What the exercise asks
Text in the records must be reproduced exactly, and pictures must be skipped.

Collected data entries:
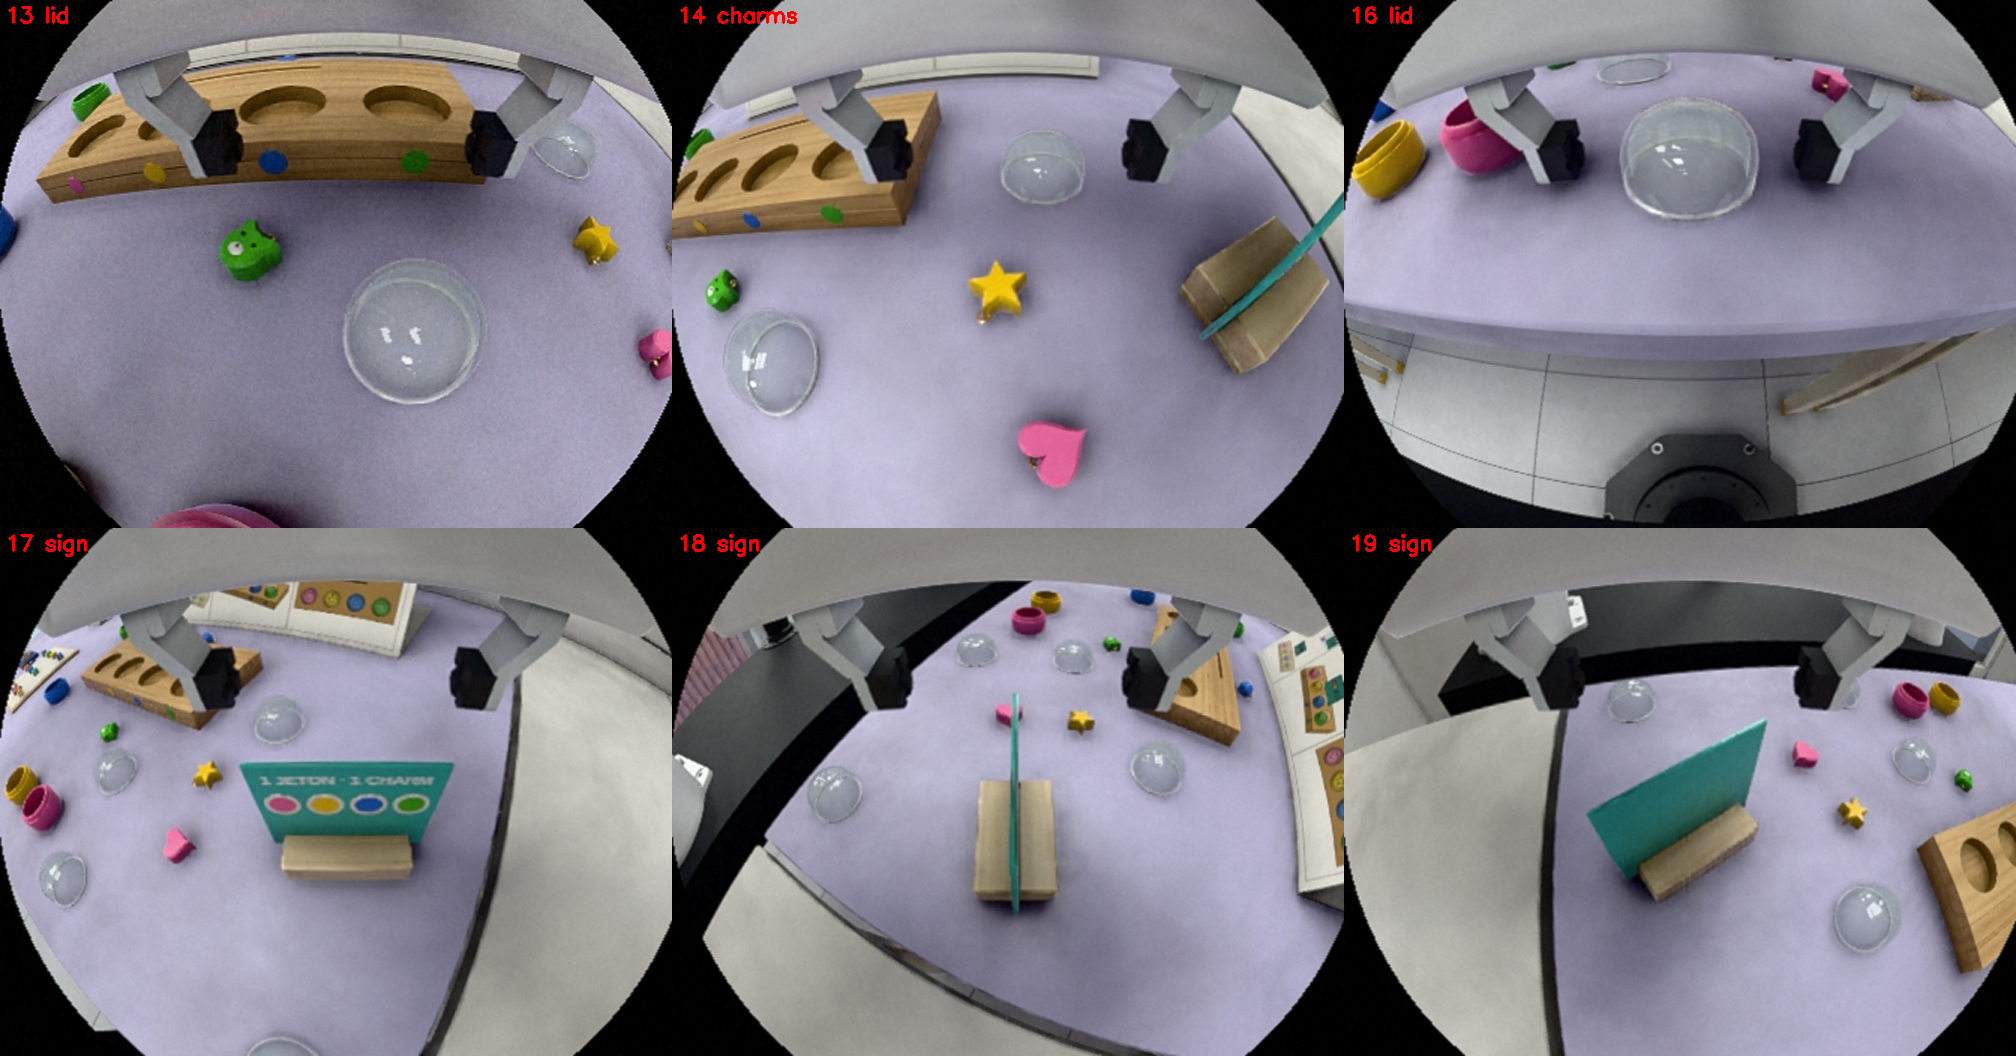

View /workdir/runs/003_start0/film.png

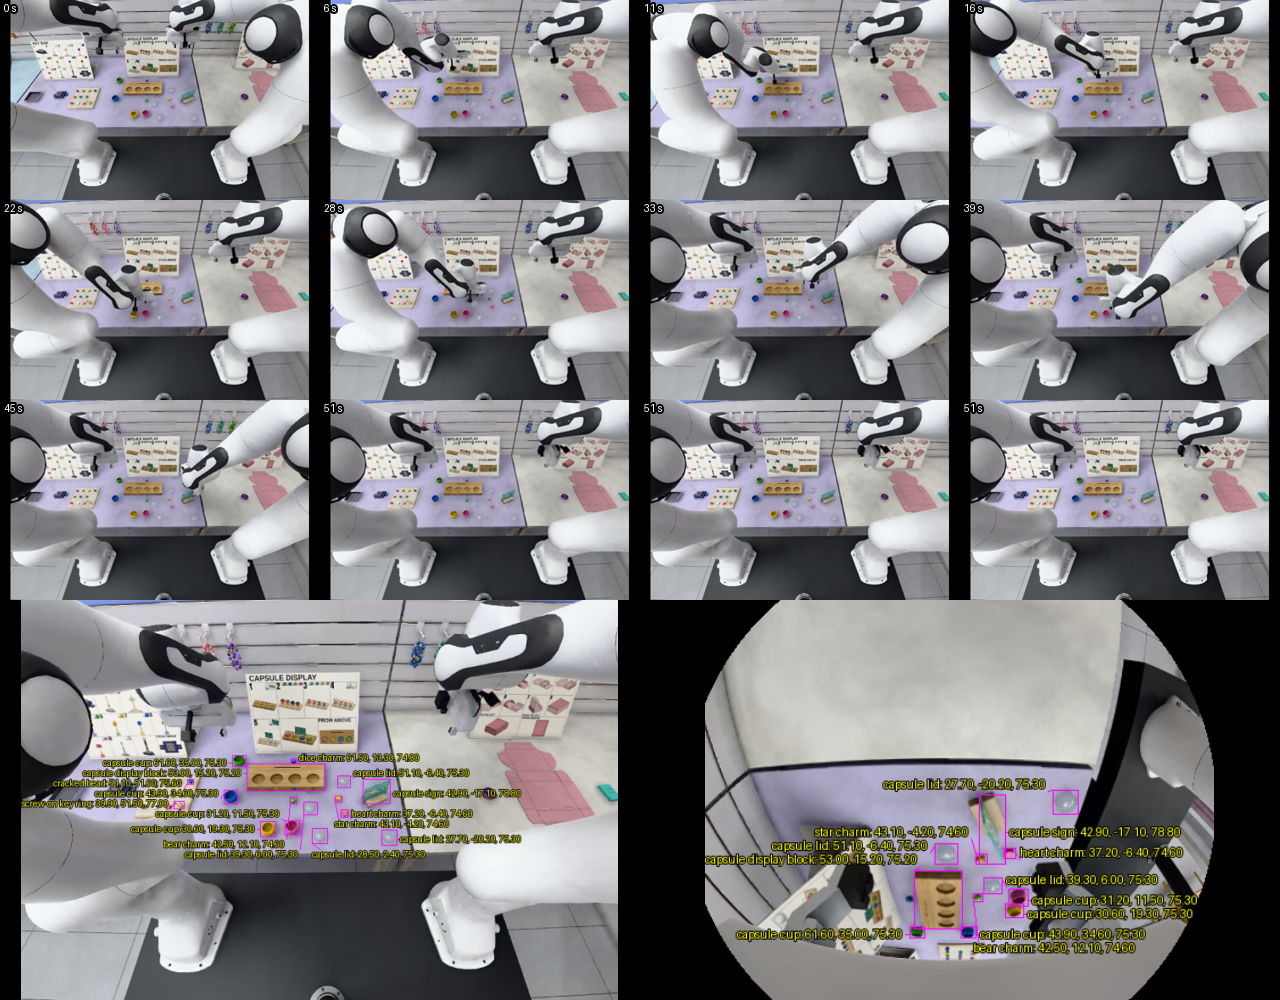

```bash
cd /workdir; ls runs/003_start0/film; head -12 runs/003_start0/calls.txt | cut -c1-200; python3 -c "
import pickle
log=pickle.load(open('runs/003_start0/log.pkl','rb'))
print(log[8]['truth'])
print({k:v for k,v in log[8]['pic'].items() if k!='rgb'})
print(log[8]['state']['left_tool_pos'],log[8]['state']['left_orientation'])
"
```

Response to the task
View /workdir/runs/003_start0/film.png


```bash
cd /workdir; ls runs/003_start0/film; head -12 runs/003_start0/calls.txt | cut -c1-200; python3 -c "
import pickle
log=pickle.load(open('runs/003_start0/log.pkl','rb'))
print(log[8]['truth'])
print({k:v for k,v in log[8]['pic'].items() if k!='rgb'})
print(log[8]['state']['left_tool_pos'],log[8]['state']['left_orientation'])
"
```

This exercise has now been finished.